Close the Round-Tripping Loophole Act
The Close the Round-Tripping Loophole Act overhauls how Global Intangible Low-Taxed Income (GILTI) is calculated and limited for purposes of the GILTI inclusion and the Section 250 deduction. It creates a new “round-tripping ratio” to identify income that is round-tripped through certain foreign-use property or services, and it uses that ratio to reduce the amount of GILTI that can be included in U.S. taxable income and the related deduction. In short, if a company appears to route income through foreign-use transactions to avoid taxes, the bill tightens the tax treatment by shrinking the deductible benefit associated with GILTI. The rule includes a special exemption for small taxpayers and applies to foreign corporations’ tax years after enactment (and to U.S. shareholders in years ending with those foreign years).
Key Points
- 1Introduces a new round-tripping ratio to measure the extent to which a U.S. shareholder’s income is round-tripped through certain foreign-use property or services before being included as GILTI.

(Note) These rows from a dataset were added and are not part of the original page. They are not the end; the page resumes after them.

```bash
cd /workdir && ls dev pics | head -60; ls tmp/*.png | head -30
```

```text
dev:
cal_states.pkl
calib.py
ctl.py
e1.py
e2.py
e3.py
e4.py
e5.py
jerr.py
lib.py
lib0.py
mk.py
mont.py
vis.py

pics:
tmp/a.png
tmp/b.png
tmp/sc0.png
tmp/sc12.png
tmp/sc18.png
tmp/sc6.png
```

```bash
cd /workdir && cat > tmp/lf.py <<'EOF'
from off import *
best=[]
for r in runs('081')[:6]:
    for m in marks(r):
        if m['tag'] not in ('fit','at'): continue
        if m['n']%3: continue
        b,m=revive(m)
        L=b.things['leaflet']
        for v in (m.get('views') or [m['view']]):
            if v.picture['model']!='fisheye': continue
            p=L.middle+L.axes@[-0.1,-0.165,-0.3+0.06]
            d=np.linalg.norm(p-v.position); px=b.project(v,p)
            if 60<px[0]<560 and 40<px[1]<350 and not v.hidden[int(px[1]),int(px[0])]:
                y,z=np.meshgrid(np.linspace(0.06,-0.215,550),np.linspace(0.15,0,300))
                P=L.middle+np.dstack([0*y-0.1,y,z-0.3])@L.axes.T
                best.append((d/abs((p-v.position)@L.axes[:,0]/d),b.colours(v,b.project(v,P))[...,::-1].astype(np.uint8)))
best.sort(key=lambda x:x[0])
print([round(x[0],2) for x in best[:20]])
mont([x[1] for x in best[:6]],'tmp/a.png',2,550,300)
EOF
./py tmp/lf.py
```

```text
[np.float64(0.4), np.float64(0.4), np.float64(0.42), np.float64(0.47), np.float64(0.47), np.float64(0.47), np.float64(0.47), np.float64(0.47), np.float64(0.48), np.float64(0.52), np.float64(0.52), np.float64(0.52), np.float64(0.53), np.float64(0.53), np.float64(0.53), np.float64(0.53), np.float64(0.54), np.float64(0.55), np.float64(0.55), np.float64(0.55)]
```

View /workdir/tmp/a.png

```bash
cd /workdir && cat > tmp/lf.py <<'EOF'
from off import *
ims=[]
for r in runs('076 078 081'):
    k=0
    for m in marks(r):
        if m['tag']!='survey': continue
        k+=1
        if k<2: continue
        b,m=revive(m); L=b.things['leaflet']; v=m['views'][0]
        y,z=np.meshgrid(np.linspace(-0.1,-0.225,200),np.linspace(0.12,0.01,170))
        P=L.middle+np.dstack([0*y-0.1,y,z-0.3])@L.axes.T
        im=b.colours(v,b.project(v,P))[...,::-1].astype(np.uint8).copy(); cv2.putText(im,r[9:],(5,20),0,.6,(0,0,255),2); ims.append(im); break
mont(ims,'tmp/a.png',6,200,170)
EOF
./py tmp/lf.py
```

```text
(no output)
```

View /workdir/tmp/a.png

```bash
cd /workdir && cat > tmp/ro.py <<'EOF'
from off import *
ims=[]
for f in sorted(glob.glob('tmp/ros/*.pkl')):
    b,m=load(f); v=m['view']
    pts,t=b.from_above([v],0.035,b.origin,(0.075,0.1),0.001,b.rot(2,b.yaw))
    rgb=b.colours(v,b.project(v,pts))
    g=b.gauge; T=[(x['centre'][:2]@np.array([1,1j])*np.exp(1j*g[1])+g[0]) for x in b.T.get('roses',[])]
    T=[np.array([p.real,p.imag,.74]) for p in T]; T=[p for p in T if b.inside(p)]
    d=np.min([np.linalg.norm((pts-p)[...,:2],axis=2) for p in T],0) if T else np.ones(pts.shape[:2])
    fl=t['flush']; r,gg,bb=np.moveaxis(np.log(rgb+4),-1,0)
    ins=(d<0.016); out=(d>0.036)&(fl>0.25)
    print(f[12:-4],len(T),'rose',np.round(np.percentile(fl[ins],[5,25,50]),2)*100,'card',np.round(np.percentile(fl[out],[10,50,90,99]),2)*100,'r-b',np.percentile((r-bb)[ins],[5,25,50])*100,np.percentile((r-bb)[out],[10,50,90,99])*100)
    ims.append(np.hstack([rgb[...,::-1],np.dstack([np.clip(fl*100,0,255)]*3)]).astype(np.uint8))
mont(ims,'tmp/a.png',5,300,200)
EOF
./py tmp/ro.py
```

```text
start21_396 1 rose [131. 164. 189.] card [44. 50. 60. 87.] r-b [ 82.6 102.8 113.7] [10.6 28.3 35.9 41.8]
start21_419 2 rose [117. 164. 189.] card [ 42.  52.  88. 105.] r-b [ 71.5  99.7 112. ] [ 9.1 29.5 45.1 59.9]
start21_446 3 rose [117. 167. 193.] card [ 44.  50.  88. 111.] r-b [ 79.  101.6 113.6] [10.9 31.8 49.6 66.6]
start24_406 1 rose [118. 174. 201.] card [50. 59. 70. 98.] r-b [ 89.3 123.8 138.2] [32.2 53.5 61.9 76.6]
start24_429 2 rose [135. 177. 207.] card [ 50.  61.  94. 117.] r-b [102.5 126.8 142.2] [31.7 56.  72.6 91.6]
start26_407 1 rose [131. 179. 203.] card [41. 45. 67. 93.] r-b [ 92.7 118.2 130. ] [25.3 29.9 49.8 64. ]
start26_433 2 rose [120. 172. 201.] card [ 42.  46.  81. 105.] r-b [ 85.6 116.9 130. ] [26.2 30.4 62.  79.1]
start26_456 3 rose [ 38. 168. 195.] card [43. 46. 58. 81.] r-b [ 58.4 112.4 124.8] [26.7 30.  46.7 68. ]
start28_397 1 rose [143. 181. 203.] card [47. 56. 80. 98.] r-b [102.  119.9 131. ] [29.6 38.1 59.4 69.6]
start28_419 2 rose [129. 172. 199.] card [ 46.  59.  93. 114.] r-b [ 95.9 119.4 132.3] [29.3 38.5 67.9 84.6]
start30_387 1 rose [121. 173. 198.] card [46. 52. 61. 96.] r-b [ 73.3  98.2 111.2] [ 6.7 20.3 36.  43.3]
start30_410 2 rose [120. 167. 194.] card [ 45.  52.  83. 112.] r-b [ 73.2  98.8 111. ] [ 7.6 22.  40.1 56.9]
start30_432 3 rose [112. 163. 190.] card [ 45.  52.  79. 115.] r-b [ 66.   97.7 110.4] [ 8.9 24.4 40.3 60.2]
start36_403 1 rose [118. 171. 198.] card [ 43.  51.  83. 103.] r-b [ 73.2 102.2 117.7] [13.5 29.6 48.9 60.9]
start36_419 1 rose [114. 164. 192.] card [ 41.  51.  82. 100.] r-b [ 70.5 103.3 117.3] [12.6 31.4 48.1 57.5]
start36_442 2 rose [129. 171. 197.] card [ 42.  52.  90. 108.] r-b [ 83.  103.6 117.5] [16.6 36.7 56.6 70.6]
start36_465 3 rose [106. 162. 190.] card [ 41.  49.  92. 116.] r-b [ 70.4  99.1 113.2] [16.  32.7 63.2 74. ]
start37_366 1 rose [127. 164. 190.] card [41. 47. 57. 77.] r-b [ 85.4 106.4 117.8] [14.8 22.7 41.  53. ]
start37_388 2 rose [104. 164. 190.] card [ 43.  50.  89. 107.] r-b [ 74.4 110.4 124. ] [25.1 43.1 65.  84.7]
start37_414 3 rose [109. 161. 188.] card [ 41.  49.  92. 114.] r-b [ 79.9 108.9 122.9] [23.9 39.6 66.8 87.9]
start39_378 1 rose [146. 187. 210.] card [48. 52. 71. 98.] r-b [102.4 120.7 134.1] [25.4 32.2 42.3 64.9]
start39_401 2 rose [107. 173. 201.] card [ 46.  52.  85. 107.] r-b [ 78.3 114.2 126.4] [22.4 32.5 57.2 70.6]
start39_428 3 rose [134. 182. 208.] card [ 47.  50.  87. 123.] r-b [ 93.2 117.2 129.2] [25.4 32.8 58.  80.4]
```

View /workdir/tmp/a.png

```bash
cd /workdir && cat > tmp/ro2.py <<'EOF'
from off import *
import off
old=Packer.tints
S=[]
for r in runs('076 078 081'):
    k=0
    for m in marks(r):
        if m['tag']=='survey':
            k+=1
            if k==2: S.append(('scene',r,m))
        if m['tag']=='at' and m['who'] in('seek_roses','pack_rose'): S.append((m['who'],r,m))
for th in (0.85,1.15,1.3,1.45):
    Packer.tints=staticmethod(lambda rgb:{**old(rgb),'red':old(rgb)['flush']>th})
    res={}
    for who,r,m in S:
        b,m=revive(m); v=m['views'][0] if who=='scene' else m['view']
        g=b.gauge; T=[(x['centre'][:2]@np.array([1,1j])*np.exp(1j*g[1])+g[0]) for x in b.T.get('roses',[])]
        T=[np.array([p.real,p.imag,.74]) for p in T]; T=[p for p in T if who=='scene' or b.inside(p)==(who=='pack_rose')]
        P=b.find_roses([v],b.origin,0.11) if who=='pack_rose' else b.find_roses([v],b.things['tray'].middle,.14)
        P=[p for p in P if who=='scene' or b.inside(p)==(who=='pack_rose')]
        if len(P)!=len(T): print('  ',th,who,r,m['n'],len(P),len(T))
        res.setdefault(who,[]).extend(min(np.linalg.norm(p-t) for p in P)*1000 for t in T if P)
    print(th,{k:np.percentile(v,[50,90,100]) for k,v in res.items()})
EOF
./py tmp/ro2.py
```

- 2Changes the calculation under 951A(b)(2)(A) by replacing a simple 10% amount with 10% of the excess of the aggregate GILTI-related amount over a product that multiplies that amount by the round-tripping ratio.
- 3Adds Section 951A(b)(3) to define the round-tripping ratio (as the percentage, capped at 100%, of round-tripped net CFC tested income to net CFC tested income) and details how to compute the numerator (round-tripped income) and denominator (total tested income), including an exception for small filers.
- 4Provides an exception for certain small U.S. shareholders: if average annual gross receipts over the prior 3-year period do not exceed $100 million, the round-tripping ratio is treated as 0%.
- 5Modifies the Section 250 deduction (50% GILTI deduction) to limit the deduction to 50% of the excess amount after subtracting the round-tripping portion (i.e., 50% of the GILTI amount plus any related dividends, reduced by the round-tripping ratio portion).
- 6Effective dates: applies to tax years of foreign corporations beginning after enactment, and to tax years of U.S. shareholders ending in those foreign years.